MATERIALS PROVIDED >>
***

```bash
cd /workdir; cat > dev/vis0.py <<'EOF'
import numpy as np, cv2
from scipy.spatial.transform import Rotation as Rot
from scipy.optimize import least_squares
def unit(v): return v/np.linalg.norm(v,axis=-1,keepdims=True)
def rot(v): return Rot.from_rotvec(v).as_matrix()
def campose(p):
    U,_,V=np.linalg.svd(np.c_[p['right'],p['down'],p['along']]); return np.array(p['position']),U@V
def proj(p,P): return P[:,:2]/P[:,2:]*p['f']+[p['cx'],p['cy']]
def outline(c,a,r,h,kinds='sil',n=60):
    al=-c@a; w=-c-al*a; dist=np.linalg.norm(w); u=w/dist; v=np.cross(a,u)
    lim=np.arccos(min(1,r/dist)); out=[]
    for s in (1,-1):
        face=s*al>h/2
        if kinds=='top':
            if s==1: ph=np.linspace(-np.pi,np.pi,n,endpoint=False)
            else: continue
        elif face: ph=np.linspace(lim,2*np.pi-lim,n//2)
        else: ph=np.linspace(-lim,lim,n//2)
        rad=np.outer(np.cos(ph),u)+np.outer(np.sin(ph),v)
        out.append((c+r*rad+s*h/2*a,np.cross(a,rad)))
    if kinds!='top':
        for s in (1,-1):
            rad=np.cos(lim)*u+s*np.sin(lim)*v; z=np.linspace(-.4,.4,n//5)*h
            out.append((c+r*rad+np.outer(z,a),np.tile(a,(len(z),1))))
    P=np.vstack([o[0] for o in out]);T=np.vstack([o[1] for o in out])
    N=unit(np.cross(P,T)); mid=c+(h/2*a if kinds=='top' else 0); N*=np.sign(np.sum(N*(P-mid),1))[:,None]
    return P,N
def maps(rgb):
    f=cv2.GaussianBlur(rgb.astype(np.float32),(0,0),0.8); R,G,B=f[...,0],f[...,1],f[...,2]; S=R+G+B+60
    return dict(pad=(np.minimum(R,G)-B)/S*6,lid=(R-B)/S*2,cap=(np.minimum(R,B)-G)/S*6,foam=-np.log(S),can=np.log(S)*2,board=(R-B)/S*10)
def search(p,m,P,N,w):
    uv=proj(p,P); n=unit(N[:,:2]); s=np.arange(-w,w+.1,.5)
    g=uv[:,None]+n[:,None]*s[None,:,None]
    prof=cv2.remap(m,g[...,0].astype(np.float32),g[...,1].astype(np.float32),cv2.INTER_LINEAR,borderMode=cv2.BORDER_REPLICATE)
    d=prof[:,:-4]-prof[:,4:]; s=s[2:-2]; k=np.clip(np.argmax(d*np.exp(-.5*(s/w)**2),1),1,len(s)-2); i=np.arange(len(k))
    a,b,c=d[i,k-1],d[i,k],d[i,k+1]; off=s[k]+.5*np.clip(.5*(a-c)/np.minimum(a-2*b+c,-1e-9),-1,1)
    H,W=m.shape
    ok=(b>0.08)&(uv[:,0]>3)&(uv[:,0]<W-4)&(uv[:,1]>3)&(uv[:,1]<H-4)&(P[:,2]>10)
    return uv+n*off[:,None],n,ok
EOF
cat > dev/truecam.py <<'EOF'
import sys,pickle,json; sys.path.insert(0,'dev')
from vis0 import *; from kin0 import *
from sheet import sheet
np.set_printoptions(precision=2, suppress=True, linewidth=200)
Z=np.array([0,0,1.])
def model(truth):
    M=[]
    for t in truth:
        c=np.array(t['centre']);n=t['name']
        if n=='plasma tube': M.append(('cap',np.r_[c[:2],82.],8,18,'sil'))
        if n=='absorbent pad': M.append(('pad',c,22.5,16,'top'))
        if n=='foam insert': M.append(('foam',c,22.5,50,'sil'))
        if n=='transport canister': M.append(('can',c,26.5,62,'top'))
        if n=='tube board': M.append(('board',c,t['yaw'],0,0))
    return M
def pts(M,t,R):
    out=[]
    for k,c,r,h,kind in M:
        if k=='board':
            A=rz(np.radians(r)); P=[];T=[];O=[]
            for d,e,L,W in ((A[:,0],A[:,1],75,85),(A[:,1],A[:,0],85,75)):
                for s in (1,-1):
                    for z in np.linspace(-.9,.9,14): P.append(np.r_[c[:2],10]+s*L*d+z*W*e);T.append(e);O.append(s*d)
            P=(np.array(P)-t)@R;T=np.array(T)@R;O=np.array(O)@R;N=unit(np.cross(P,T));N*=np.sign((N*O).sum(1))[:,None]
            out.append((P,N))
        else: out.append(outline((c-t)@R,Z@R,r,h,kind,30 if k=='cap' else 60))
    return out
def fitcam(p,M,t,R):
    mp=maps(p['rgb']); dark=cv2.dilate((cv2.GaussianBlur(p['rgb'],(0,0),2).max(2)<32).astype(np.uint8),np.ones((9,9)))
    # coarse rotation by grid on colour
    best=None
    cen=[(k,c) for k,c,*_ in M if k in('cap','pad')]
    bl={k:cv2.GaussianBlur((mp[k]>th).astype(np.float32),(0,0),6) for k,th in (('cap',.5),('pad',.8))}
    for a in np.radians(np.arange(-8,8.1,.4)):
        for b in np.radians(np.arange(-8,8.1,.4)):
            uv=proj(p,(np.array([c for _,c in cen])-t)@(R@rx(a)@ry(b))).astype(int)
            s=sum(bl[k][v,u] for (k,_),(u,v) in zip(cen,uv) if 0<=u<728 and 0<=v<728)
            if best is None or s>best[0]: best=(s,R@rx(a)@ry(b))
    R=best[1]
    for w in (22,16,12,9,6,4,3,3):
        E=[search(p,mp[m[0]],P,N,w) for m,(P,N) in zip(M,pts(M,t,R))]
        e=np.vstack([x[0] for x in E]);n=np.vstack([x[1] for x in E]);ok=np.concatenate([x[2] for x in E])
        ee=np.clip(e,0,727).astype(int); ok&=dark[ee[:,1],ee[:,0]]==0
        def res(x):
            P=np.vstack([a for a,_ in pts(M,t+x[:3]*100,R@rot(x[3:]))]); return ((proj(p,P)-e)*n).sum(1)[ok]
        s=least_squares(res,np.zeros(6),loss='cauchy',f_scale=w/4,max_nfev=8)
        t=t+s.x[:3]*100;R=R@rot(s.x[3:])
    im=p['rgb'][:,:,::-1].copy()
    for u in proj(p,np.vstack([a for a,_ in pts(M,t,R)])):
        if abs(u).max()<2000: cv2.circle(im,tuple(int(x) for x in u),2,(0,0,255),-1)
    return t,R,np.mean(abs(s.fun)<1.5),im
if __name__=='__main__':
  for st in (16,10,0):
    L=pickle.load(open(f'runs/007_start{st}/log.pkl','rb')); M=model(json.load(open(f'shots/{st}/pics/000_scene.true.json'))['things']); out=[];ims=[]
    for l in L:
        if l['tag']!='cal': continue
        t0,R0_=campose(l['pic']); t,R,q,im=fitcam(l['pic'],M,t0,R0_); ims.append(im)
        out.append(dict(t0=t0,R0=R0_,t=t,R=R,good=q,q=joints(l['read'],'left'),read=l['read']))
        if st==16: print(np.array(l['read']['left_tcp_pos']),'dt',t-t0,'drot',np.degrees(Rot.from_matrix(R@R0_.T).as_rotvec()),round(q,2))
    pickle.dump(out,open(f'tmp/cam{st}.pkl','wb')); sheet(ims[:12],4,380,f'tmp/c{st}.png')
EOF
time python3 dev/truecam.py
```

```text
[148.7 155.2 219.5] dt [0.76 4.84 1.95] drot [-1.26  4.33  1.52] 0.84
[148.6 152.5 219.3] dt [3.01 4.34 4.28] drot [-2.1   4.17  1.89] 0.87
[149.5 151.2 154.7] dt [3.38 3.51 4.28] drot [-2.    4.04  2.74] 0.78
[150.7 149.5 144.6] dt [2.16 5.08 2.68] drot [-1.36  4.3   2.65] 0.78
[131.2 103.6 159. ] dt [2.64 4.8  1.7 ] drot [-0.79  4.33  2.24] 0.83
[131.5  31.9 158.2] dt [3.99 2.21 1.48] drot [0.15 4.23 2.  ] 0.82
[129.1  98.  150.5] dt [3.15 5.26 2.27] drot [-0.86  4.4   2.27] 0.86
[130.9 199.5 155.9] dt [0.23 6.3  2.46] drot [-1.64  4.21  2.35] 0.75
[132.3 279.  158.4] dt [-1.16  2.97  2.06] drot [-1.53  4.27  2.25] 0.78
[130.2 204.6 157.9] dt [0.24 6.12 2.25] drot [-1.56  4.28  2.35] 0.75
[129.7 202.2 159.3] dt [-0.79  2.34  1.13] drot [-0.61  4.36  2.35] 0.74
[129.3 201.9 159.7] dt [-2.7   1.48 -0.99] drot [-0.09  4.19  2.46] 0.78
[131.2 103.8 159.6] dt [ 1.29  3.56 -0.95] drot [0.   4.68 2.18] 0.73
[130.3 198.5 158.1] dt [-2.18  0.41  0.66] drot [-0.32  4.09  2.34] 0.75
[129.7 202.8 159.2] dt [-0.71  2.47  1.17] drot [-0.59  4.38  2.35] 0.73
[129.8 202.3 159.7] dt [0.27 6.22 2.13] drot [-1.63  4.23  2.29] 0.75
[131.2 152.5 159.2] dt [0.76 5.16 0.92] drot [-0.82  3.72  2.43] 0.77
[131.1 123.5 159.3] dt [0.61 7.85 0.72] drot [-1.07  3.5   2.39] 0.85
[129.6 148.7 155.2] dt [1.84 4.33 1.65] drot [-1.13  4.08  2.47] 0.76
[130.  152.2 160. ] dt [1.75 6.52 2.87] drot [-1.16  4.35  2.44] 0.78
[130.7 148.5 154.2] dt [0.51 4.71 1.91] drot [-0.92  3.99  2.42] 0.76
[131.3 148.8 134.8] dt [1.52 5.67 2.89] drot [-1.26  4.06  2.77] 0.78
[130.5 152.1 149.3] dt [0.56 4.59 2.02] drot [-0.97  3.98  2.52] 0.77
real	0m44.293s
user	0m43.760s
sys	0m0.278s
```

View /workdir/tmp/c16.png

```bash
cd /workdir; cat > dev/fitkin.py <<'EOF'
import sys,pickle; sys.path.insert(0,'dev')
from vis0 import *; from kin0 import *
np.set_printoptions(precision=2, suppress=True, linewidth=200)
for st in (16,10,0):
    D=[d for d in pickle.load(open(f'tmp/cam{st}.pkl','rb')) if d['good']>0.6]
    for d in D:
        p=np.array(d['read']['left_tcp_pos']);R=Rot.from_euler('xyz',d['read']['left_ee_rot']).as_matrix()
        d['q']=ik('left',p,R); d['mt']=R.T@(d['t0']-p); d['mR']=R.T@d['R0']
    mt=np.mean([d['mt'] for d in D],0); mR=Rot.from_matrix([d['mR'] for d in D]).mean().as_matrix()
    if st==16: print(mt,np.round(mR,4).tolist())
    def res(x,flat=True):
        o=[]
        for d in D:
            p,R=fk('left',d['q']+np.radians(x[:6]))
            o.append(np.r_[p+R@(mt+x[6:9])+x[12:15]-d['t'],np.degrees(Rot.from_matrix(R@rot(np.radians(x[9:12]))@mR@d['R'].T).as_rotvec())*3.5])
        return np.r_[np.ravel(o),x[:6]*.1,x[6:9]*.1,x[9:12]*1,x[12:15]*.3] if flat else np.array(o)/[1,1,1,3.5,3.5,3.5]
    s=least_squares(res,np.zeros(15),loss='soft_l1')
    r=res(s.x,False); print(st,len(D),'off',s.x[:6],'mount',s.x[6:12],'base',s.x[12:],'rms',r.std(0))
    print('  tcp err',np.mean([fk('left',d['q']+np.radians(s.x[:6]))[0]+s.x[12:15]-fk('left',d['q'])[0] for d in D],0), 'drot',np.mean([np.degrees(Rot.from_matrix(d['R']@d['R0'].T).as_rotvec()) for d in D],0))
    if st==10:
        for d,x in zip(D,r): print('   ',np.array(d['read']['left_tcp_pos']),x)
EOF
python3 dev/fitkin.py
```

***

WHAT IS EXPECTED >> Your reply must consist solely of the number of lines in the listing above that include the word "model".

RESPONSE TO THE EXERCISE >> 2